History of the Diocese of Montreal, 1850-1910
Author : John Douglas Borthwick
Publisher : J. Lovell & Son
Page : 294 pages
File Size : 36,16 MB
Release : 1910
Category : Montreal (Diocese)
ISBN :
Author : John Douglas Borthwick
Publisher : J. Lovell & Son
Page : 294 pages
File Size : 36,16 MB
Release : 1910
Category : Montreal (Diocese)
ISBN :
Author : James Reid
Publisher : McGill-Queen's Press - MQUP
Page : 490 pages
File Size : 43,96 MB
Release : 2000
Category : Biography & Autobiography
ISBN : 9780773520004
A crusty yet diffident Scot, his private reflections on the tensions and growing pains experienced by the colonial church and his reaction to events on the wider political scene, offer valuable insights into Reid's life and the times."--BOOK JACKET.
Author : Ontario. Legislative Library
Publisher :
Page : 942 pages
File Size : 19,66 MB
Release : 1913
Category : Canada
ISBN :
Author : John R. Shook
Publisher : Bloomsbury Publishing USA
Page : 1252 pages
File Size : 44,40 MB
Release : 2012-04-05
Category : Philosophy
ISBN : 1441171401
The Dictionary of Early American Philosophers, which contains over 400 entries by nearly 300 authors, provides an account of philosophical thought in the United States and Canada between 1600 and 1860. The label of "philosopher" has been broadly applied in this Dictionary to intellectuals who have made philosophical contributions regardless of academic career or professional title. Most figures were not academic philosophers, as few such positions existed then, but they did work on philosophical issues and explored philosophical questions involved in such fields as pedagogy, rhetoric, the arts, history, politics, economics, sociology, psychology, medicine, anthropology, religion, metaphysics, and the natural sciences. Each entry begins with biographical and career information, and continues with a discussion of the subject's writings, teaching, and thought. A cross-referencing system refers the reader to other entries. The concluding bibliography lists significant publications by the subject, posthumous editions and collected works, and further reading about the subject.
Author : André Beaulieu
Publisher : University of Toronto Press
Page : 639 pages
File Size : 23,49 MB
Release : 1971-12-15
Category : Reference
ISBN : 1442633425
There is no doubt that local and regional history, considered by many as a kind of minor historical study, has a pressing need for a systematic inventory of its resources. This collection shows the durability, the vividness, and the astonishing productivity of a sector of history which is the stronghold of the history-lover rather than the professional historian. The nature and content of each book determines its selection. For each book included, the compilers have weighed its contribution to local history and regional history rather than the style in which it is written—narrative, memoir, descriptive study, or novel.
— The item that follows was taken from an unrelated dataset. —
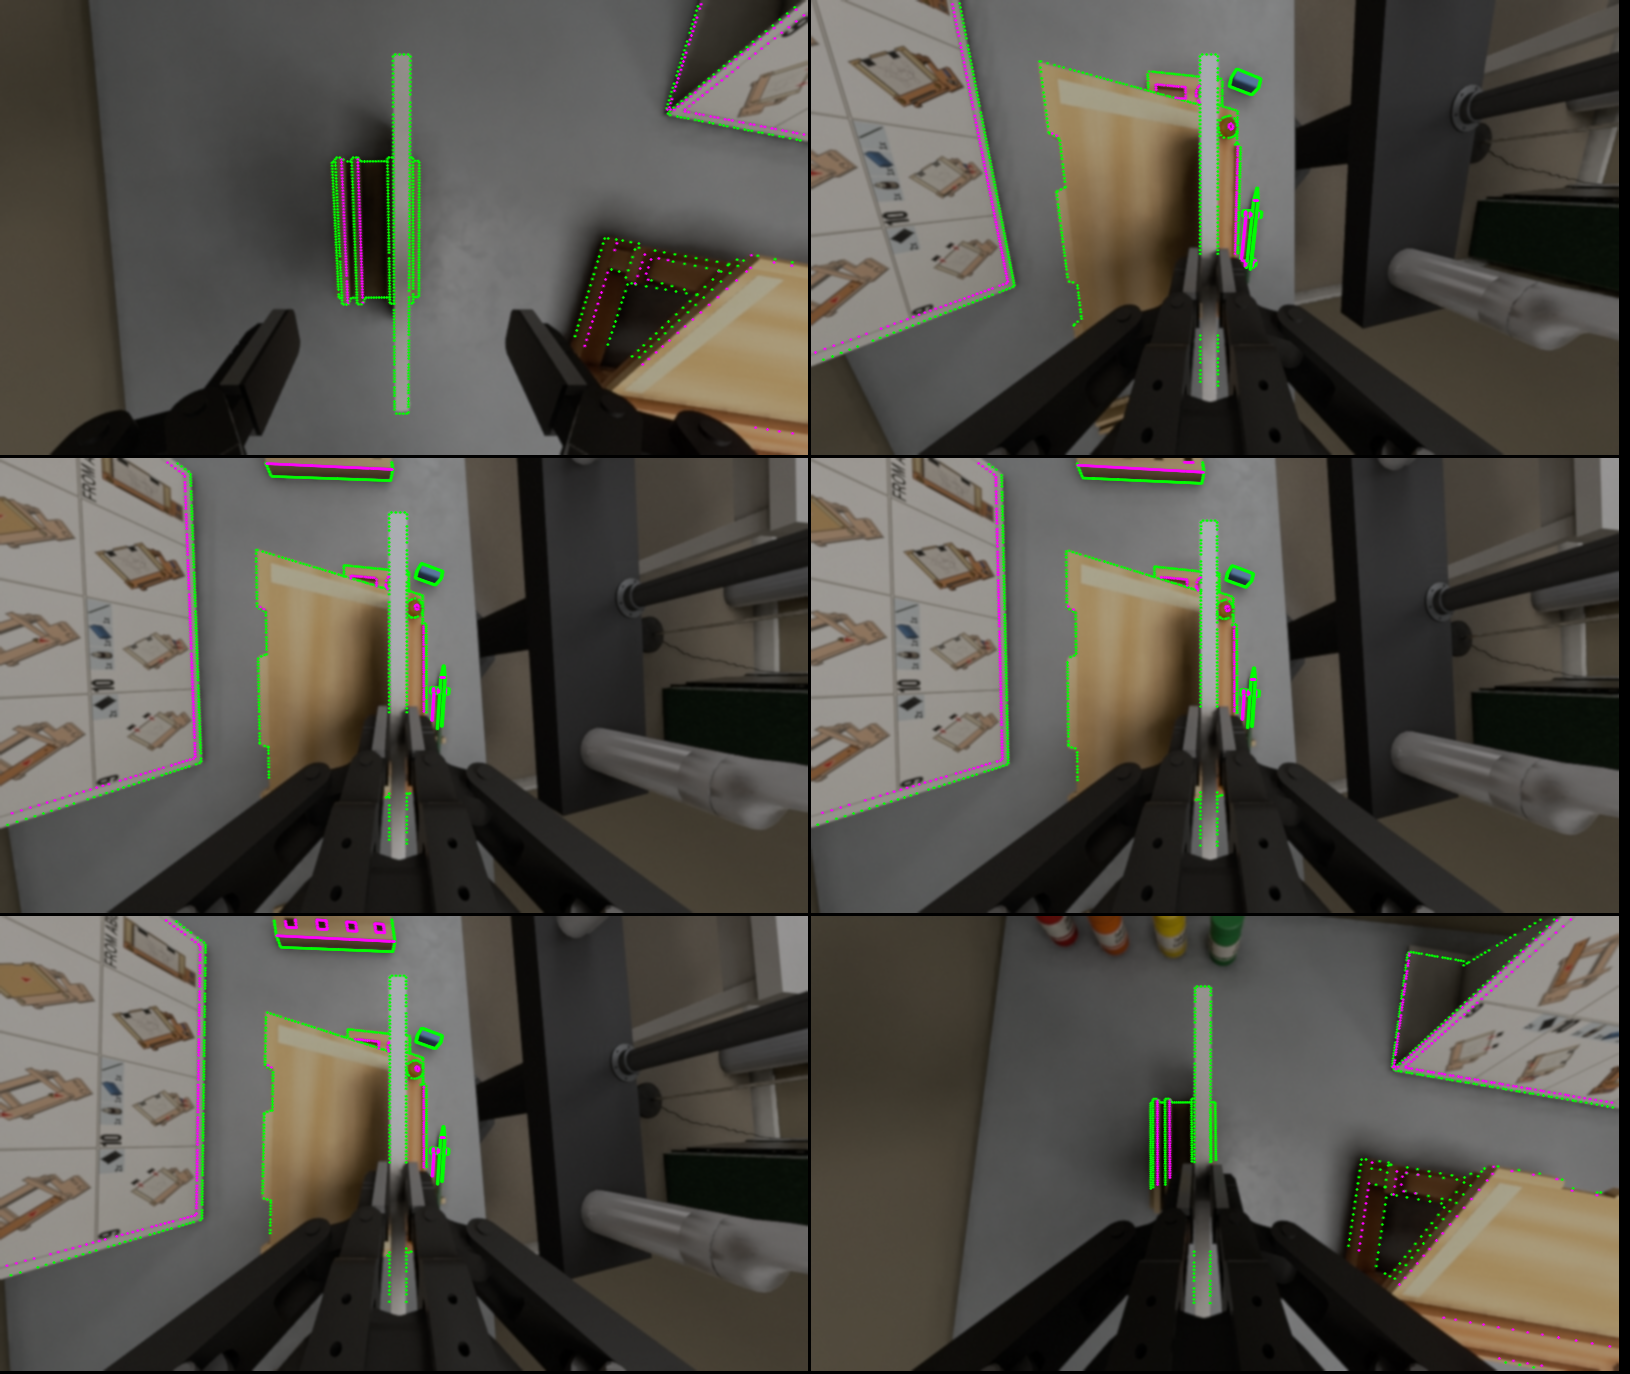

It is this criterion of selection that has permitted the retention of several general histories of a varied nature—Bouchette, Charlevoix, Nicholas Denys, La Potherie, Lescarbot, Hanotaux, Sulte, etc.— where local and regional life takes on a major importance for reasons of order in history, method, or quite simply because local life is the principal object of the study itself. The editors have also retained certain works—those of George W. Brown, Arthur Buies, George M. Grant, Blodwen Davies, etc.—because they are primarily descriptive and contain numerous elements in which local history blends with the manners and customs of the inhabitants of certain regions. This bibliography is designed primarily for historiographers who have until now paid little attention to local, regional, or parochial history. It will also be invaluable for librarians who suffer from the numerous difficulties involved in the classification of such works. Since 1950, all works published in Canada are, by virtue of the book deposit law, provided to the National Library of Canada, and recorded in Canadiana.
Author : John F. Nash
Publisher : Wipf and Stock Publishers
Page : 307 pages
File Size : 21,50 MB
Release : 2011-02-09
Category : Religion
ISBN : 1608997898
What is Anglo-Catholicism? What are its origins? Are Anglo-Catholics real Anglicans/Episcopalians? What is their relationship with Roman Catholics? Has Anglo-Catholicism betrayed Anglicanism's Protestant roots? The Sacramental Church answers these and many other questions. Addressed to the general reader, it explores the history, practices, beliefs, and attitudes of Anglo-Catholicism.While Anglo-Catholicism has deep roots in English Christianity, it attained its modern form through the nineteenth-century Catholic Revival--a movement that aroused strong passions among proponents and opponents alike. The revival, its proponents declared, reclaimed for the Anglican faith its heritage as an authentic branch of the "one, holy, catholic, and apostolic church." Anglo-Catholicism gave Anglicans/Episcopalians options to embrace ceremonial forms of worship, affirm the objective real presence and sacrificial nature of the Eucharist, venerate Mary the Mother of God, or join a monastery without abandoning their Anglican tradition. With an extensive bibliography and numerous direct quotes, The Sacramental Church provides a valuable reference source as well as a very readable story of Anglo-Catholicism--the expression of sacramental Christianity with special relevance to the English-speaking people.
Author : Frank Mackey
Publisher : McGill-Queen's Press - MQUP
Page : 616 pages
File Size : 32,78 MB
Release : 2010
Category : History
ISBN : 0773535780
A study of the black experience in Montreal.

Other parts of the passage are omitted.